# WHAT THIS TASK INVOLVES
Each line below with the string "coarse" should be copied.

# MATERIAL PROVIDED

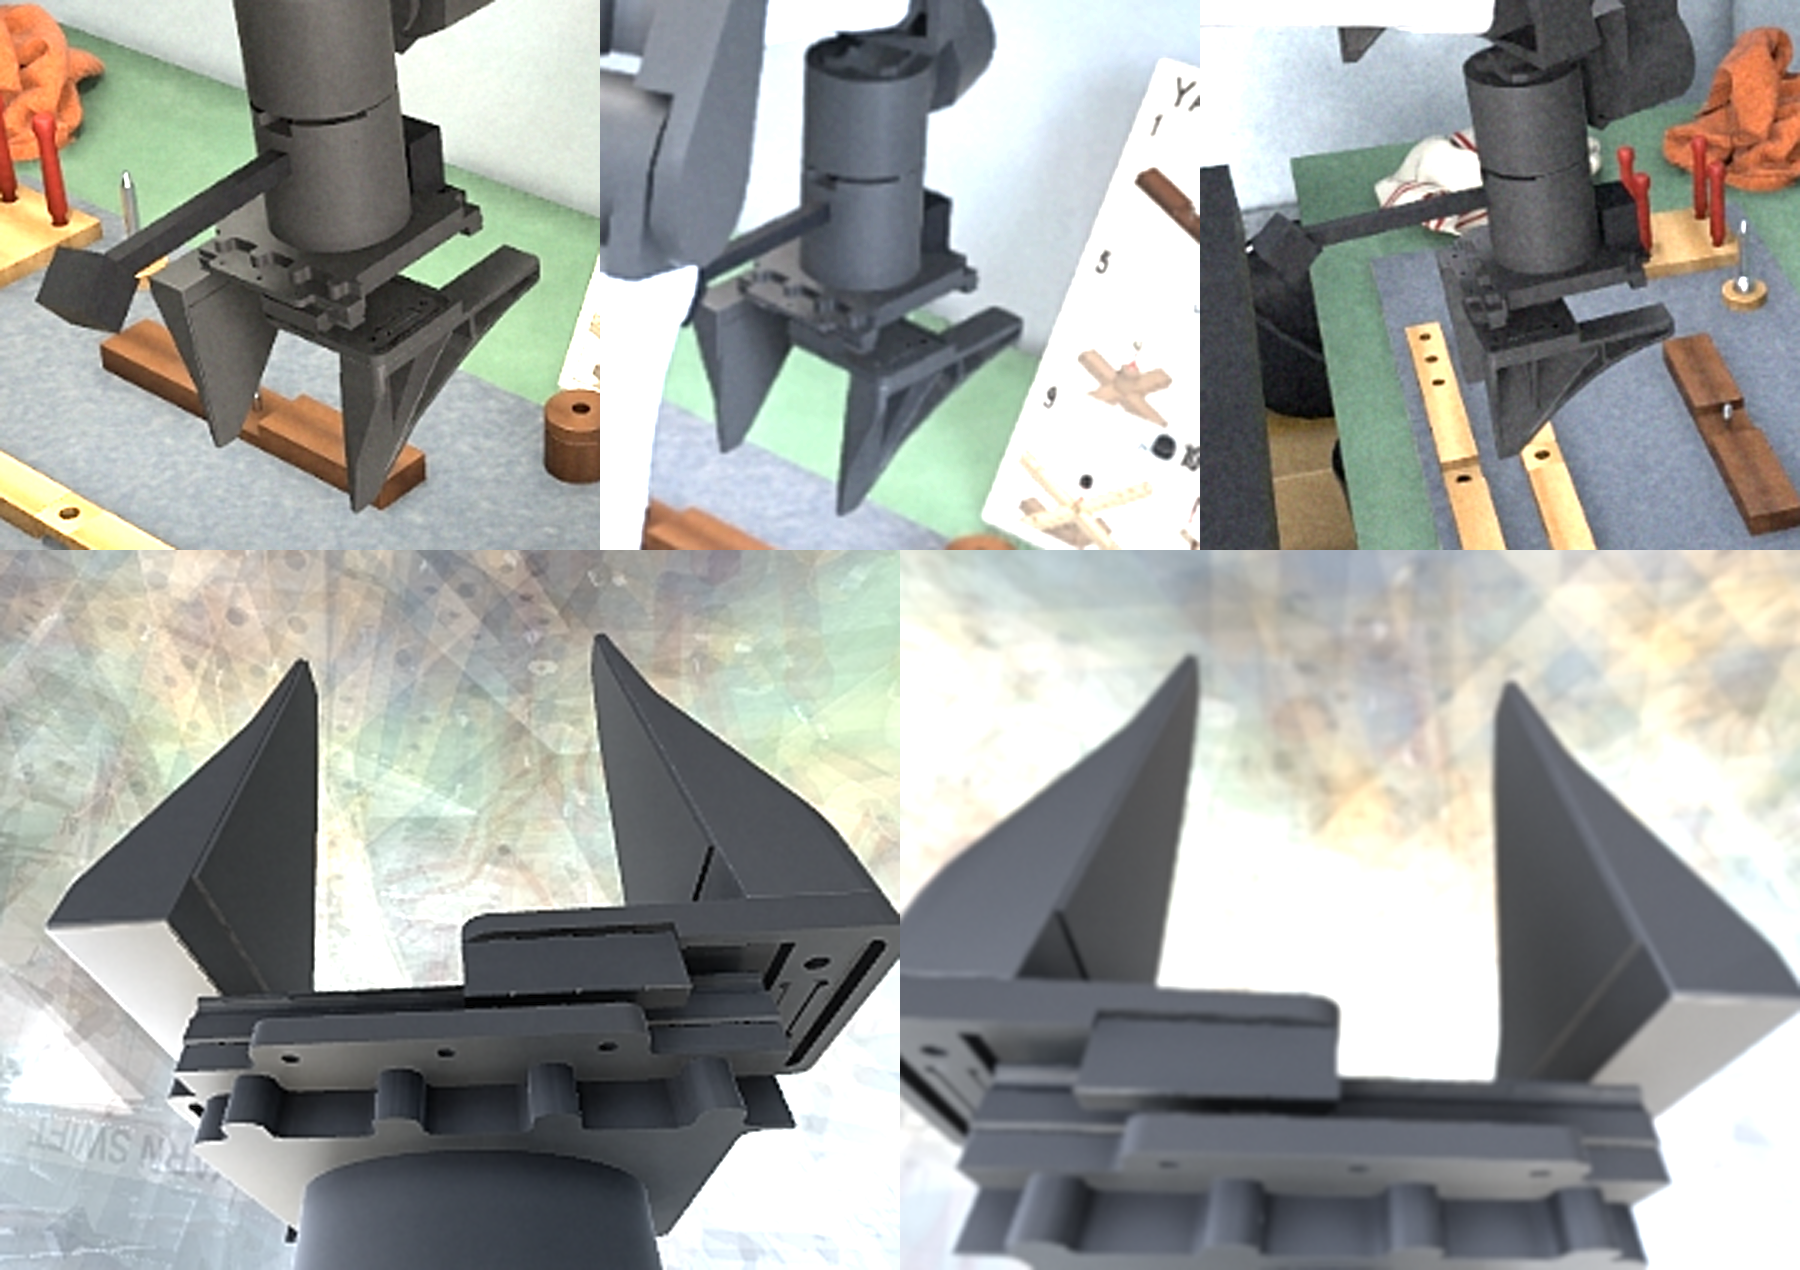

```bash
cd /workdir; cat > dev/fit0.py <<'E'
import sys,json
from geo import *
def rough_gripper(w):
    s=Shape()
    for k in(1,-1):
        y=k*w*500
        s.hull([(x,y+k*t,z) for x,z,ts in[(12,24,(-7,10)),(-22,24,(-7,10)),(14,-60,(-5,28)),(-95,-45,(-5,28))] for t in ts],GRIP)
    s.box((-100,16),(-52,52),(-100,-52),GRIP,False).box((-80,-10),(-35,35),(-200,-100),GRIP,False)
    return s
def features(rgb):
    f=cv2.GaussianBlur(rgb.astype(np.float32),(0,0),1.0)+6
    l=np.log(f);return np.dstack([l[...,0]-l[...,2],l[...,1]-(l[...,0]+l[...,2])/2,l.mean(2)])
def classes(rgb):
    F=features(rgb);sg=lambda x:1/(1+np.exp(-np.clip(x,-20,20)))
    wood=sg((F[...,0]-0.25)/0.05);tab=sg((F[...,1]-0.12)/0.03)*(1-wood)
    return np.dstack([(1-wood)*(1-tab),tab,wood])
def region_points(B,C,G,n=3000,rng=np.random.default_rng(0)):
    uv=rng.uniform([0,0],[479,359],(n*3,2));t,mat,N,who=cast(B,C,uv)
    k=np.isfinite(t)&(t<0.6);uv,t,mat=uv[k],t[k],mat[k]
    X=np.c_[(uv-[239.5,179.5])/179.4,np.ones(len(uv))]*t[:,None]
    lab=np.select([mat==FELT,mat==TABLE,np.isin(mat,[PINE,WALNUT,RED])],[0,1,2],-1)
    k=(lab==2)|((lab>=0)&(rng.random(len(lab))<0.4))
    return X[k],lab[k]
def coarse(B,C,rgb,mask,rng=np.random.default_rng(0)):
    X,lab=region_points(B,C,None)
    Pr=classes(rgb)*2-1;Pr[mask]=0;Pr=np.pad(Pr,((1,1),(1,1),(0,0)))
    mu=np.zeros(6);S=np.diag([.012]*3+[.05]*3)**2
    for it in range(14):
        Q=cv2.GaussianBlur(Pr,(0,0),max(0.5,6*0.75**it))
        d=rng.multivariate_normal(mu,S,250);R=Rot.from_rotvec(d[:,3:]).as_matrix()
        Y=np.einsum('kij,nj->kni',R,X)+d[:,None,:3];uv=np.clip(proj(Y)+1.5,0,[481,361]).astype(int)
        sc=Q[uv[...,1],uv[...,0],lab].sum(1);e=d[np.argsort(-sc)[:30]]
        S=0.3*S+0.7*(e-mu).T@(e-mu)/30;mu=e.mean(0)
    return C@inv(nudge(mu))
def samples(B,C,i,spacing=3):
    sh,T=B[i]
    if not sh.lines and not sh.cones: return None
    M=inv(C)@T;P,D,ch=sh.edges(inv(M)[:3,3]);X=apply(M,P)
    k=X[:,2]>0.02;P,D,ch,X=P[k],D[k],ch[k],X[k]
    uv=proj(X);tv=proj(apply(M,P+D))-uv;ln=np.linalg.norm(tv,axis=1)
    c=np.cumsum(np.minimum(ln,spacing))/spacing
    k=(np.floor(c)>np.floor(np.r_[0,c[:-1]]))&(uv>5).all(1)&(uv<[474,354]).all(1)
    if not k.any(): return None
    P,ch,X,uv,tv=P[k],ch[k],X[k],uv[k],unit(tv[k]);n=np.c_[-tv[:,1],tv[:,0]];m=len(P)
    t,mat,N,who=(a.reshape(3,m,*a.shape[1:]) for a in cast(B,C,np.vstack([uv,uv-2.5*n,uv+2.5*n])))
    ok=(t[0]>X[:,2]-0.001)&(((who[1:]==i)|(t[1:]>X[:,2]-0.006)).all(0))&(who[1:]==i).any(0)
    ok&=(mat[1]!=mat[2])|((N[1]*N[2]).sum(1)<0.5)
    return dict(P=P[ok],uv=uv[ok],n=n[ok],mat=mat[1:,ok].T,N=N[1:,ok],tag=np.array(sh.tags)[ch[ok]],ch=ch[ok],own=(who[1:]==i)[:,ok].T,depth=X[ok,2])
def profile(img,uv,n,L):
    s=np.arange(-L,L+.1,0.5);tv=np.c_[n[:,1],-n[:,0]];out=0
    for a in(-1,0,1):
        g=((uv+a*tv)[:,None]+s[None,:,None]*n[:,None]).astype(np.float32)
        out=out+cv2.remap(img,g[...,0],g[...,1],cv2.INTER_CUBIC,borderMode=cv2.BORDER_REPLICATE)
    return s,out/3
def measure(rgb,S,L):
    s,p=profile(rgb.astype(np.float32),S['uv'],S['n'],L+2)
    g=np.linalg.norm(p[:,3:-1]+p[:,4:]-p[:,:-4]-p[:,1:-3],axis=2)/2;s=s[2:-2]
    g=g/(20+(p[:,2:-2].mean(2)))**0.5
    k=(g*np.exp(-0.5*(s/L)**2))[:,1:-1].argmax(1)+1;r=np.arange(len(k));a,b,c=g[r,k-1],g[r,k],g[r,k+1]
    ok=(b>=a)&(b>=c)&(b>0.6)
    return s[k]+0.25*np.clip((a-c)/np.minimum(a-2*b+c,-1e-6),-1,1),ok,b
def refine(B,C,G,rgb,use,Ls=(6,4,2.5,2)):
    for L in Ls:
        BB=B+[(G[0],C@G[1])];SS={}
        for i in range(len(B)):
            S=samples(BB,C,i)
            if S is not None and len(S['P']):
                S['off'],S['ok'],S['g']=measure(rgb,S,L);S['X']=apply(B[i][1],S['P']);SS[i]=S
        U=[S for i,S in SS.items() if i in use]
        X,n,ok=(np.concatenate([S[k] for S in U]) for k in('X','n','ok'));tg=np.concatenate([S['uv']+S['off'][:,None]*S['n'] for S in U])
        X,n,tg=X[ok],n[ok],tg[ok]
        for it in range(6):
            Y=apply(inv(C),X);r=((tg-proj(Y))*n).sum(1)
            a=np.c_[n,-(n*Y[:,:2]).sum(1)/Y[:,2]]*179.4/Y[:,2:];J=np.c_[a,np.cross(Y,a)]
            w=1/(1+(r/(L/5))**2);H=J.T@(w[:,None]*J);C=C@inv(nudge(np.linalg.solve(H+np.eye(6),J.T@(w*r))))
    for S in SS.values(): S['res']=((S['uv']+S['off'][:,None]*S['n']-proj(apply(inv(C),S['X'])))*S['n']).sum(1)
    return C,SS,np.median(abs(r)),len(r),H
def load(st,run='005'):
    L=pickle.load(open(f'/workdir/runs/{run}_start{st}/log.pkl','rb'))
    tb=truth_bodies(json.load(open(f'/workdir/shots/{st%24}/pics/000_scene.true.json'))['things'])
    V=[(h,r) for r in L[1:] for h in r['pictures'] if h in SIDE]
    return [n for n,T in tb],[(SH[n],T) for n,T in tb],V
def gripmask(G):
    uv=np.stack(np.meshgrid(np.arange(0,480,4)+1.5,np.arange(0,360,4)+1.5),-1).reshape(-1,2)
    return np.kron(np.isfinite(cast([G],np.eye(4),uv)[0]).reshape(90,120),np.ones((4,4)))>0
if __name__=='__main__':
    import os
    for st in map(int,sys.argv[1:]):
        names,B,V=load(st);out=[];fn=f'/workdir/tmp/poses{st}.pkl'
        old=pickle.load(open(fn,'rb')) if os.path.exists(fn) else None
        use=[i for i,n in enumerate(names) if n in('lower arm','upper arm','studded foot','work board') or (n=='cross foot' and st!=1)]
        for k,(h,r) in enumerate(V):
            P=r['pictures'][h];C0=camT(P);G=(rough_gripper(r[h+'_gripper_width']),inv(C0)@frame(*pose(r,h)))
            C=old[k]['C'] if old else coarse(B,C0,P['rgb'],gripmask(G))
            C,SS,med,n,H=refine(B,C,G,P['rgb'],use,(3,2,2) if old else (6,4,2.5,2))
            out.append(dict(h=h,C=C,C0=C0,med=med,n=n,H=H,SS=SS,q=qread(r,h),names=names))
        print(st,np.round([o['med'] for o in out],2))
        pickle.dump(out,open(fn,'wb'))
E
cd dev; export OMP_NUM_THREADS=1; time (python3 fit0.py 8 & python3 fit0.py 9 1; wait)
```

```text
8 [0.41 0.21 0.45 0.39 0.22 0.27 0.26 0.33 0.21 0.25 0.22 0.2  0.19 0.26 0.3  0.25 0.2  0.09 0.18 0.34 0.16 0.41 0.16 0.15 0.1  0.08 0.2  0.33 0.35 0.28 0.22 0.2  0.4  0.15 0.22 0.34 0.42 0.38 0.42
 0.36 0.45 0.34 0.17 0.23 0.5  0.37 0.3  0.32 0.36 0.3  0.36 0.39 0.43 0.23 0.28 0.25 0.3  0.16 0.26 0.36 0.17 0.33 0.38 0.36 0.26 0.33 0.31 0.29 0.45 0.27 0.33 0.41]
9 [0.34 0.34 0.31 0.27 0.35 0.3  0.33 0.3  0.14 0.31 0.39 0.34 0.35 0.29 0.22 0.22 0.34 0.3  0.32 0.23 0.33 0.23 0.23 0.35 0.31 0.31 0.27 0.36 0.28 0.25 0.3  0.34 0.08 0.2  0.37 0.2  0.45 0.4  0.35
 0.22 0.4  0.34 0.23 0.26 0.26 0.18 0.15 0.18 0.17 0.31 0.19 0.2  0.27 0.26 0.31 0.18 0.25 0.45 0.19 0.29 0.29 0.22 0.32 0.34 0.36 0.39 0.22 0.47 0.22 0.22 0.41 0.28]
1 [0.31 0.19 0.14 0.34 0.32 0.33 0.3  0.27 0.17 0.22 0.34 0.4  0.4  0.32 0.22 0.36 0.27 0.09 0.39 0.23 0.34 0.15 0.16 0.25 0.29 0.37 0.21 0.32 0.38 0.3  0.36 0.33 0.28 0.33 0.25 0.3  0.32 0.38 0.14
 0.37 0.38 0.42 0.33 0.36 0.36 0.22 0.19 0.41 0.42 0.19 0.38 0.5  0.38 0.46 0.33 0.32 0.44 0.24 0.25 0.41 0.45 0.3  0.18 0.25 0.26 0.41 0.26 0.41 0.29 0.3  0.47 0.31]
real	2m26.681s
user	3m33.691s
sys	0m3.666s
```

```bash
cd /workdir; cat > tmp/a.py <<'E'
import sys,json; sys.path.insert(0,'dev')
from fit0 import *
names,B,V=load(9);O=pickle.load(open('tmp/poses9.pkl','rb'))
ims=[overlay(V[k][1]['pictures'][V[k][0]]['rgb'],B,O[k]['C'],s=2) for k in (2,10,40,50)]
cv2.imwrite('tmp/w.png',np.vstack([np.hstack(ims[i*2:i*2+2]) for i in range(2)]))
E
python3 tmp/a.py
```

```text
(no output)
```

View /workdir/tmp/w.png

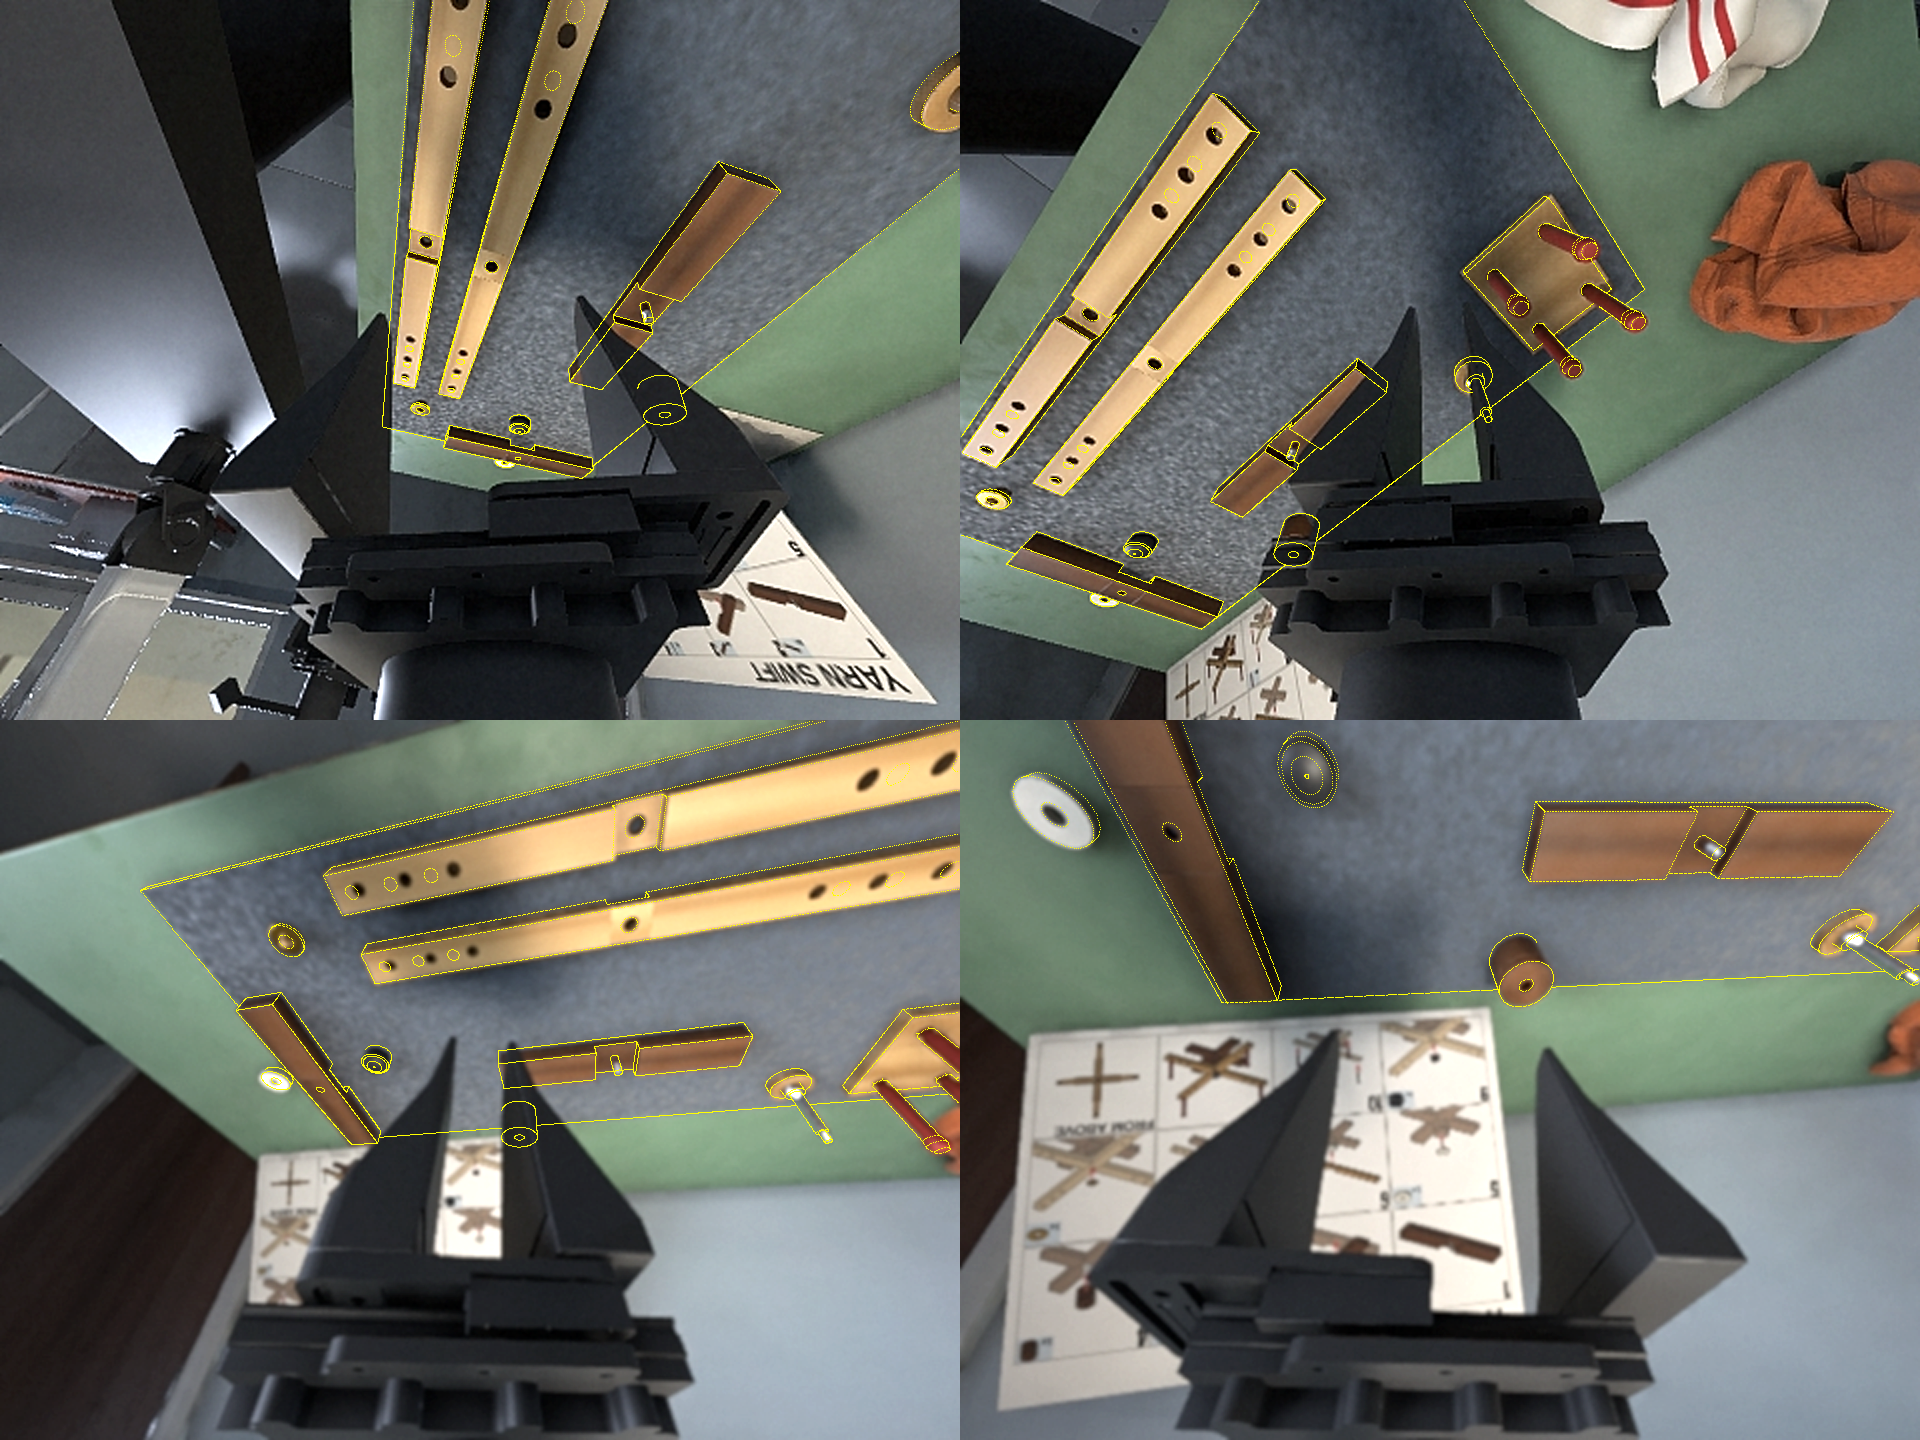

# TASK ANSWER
def coarse(B,C,rgb,mask,rng=np.random.default_rng(0)):
            C=old[k]['C'] if old else coarse(B,C0,P['rgb'],gripmask(G))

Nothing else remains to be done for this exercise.